Asking to be kidnapped

In his presentation on A New Knowledge Society, Stephen Downes characterized two kinds of learners that both ask for help. One has no motivation problems because the pursuit of knowledge is what she or he wants to be doing right now. These learners can be labeled free ranging, informal, self directed, intrinsically motivated and autodidactic. The other has to ask for help, does not want to be learning this and has motivation problems.

In a comment to my post: Giving control to the learner, Stephen provided a wonderful analogy of getting kidnapped in Rome. Any self exploration, guided tour, use of maps or asking for help -- is free ranging. Getting kidnapped is the learner's experience of formal instruction. Stephen began his comment with:

Free ranging is not abandonment. That is a malicious myth that completely misrepresents what is meant by the concept.

I believe the "malicious myth" is perpetuated by those learners who FEEL abandoned by the "lack of kidnapping". Abuse, domination, persecution are all highly addictive. Battered wives unconsciously marry another abuser after a period in a safe house. Breaking the cycle abuse takes more than giving the chickens freedom. The cooped up chickens don't want to be cut loose to forage. They want more chicken feed. Imagine the sequel to Chicken Run where the chickens are picketing: "Give us feed, not freedom".

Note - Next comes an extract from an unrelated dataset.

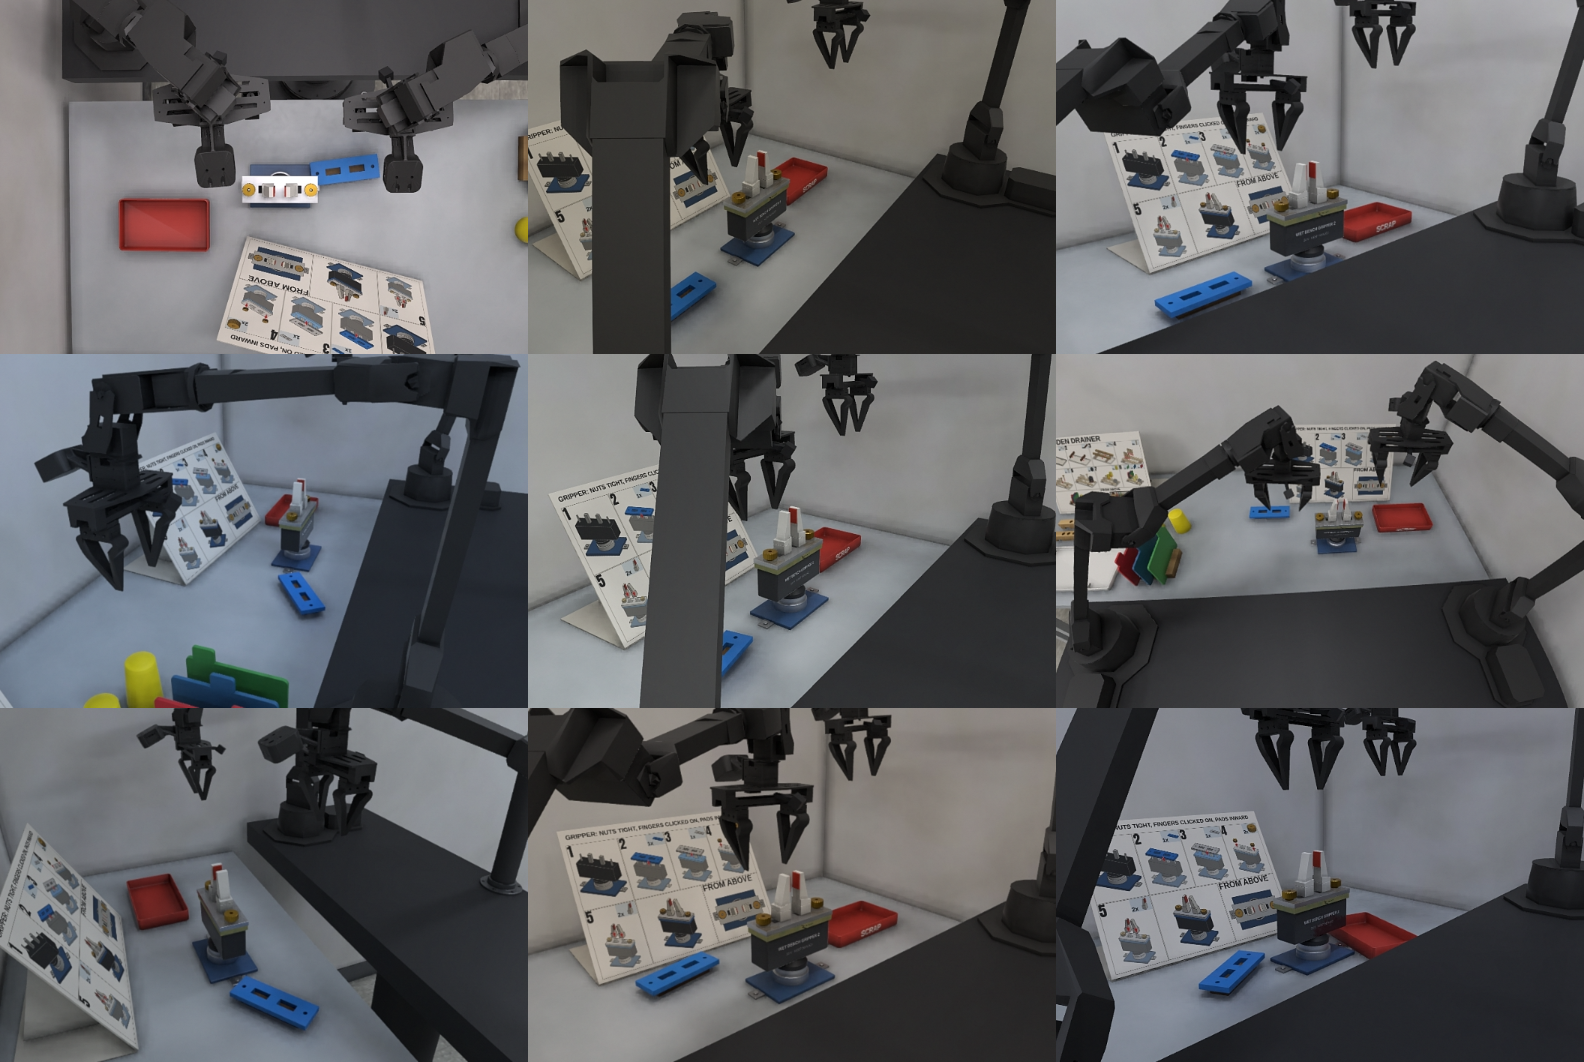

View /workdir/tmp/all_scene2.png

I'm sure I'm preaching to the choir here. Harold Jarche explored this issue as Sheepwalking. Brent asked David Shaffer about this in his podcast interview. It's The Matrix where every Mr. Smith is captivated by conformity. I'm joining this choir with the ways educational psychologists have framed students who "want to be kidnapped" as:


  1. Products of an assembly line, factory schooling

  2. Dumbed down instead of wised up

  3. Exhibiting learned disabilities, helplessness, passivity

  4. Displaying morbid dependency on authority figures

  5. Acting out internalized toxic shame, self incriminations

  6. Convinced to see themselves as defective, deviant or deficient

  7. Acting propagandized, indoctrinated, brainwashed

  8. Incapacitated, eviscerated, depleted, devoured

  9. Stifled, inhibited, given hang-ups, burdened with baggage

  10. Captivated by a dominant narrative, subjugated by a power structure
Implicit in my thinking that the bigger challenge is regard for the learners -- is the idea that most learners are wounded. Their condition calls for healing. They need the higher regard of empathy, understanding and freedom from the pressures imposed by the free range. They need to be weaned off of spoon-fed content before being released from captivity.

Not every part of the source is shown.